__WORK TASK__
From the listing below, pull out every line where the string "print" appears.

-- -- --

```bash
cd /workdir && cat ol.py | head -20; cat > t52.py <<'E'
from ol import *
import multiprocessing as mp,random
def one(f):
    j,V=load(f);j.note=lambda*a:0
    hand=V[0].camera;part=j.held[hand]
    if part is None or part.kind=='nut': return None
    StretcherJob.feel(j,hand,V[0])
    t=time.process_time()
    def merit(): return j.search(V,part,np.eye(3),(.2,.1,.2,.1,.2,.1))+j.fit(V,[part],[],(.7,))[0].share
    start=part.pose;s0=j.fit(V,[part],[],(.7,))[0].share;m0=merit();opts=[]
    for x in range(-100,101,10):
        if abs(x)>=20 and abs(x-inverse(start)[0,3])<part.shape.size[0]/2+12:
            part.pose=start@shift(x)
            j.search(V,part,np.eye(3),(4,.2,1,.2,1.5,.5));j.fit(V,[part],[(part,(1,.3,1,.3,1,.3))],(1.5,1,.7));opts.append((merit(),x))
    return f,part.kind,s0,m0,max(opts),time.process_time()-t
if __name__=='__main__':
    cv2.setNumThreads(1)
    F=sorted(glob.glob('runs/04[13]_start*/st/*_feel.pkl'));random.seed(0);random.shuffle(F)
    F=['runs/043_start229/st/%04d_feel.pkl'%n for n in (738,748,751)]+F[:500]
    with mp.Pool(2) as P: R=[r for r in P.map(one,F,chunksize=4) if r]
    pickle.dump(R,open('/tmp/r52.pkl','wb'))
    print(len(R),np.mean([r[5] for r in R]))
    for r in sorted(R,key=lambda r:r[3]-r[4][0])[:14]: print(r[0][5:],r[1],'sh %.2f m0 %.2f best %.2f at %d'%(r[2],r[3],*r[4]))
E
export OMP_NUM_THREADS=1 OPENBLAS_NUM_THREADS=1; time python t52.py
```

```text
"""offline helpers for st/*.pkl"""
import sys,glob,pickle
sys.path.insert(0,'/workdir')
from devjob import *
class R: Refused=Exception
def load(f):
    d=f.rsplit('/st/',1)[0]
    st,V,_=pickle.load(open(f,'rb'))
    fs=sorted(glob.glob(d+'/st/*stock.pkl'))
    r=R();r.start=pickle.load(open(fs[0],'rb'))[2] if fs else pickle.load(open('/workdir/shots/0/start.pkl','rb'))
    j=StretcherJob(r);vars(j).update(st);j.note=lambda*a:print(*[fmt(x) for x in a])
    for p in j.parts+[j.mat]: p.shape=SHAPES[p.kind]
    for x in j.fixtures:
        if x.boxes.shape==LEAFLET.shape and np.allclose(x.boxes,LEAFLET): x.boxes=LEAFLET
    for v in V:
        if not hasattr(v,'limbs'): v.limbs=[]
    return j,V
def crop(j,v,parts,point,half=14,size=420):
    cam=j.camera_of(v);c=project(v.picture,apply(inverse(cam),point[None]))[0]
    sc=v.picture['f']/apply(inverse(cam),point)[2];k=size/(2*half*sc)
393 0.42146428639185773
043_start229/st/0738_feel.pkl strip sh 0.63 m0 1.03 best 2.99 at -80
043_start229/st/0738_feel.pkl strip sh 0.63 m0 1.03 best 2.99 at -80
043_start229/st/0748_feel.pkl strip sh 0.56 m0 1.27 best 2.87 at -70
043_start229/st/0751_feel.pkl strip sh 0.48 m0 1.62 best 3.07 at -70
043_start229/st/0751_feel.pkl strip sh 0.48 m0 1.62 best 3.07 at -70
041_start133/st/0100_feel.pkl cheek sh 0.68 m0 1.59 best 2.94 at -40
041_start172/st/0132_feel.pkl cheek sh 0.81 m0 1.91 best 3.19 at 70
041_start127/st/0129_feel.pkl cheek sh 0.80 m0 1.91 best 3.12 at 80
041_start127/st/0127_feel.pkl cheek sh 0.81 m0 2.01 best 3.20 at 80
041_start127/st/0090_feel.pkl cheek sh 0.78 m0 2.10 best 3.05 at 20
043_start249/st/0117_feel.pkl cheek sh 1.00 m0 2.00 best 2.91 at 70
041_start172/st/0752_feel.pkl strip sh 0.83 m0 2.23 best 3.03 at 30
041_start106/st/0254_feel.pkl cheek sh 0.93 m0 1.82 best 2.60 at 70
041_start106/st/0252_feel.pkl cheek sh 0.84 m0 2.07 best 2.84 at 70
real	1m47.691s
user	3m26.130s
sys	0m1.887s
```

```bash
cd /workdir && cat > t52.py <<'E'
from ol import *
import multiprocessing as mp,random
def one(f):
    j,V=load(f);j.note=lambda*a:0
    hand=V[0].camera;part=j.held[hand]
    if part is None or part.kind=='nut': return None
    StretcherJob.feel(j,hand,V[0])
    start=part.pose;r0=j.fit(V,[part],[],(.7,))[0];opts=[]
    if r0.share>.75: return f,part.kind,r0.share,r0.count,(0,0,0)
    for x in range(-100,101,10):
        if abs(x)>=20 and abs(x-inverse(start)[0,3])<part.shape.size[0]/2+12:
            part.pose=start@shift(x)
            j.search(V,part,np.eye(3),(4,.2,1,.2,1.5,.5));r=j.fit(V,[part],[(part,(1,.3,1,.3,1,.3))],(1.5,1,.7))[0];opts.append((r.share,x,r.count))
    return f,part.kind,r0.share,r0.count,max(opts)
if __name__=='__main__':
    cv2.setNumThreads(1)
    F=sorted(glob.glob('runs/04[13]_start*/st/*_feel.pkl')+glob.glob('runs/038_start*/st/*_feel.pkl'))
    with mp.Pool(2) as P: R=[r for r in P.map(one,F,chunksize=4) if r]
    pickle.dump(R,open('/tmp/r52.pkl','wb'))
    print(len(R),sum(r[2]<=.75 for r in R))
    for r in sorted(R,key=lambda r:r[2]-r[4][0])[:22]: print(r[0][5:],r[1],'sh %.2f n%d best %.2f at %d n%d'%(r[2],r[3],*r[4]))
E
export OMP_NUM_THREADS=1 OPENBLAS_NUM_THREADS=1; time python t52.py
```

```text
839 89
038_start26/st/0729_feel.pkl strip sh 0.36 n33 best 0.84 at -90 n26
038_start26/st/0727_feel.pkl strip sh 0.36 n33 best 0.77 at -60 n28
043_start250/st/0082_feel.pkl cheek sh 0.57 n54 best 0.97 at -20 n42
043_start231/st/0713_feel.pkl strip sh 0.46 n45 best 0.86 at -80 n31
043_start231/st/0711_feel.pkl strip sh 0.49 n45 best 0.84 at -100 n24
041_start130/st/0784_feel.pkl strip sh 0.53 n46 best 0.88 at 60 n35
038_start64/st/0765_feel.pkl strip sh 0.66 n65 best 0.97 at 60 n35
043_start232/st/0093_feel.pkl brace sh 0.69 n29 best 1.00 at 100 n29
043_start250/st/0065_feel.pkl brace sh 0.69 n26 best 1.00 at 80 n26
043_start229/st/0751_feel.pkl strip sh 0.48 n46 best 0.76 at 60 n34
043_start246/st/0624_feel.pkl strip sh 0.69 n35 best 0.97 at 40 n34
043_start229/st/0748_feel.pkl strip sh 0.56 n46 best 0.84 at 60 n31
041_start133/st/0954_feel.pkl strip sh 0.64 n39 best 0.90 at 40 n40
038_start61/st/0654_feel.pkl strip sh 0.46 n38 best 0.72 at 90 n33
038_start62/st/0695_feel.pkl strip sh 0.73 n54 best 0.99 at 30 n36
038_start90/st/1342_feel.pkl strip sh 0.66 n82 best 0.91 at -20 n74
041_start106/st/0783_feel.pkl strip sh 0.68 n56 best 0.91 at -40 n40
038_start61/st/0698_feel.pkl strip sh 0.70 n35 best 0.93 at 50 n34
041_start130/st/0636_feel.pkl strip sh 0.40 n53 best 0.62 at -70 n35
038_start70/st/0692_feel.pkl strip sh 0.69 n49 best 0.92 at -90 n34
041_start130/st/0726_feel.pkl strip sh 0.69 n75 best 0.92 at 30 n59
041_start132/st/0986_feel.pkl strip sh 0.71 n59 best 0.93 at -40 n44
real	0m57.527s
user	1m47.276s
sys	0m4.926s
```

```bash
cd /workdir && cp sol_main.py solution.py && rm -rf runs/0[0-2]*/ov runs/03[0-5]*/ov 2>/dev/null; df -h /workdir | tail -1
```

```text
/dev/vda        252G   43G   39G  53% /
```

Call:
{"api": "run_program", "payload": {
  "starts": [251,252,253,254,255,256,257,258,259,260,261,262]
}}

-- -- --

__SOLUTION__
    print(len(R),np.mean([r[5] for r in R]))
    for r in sorted(R,key=lambda r:r[3]-r[4][0])[:14]: print(r[0][5:],r[1],'sh %.2f m0 %.2f best %.2f at %d'%(r[2],r[3],*r[4]))
    j=StretcherJob(r);vars(j).update(st);j.note=lambda*a:print(*[fmt(x) for x in a])
    print(len(R),sum(r[2]<=.75 for r in R))
    for r in sorted(R,key=lambda r:r[2]-r[4][0])[:22]: print(r[0][5:],r[1],'sh %.2f n%d best %.2f at %d n%d'%(r[2],r[3],*r[4]))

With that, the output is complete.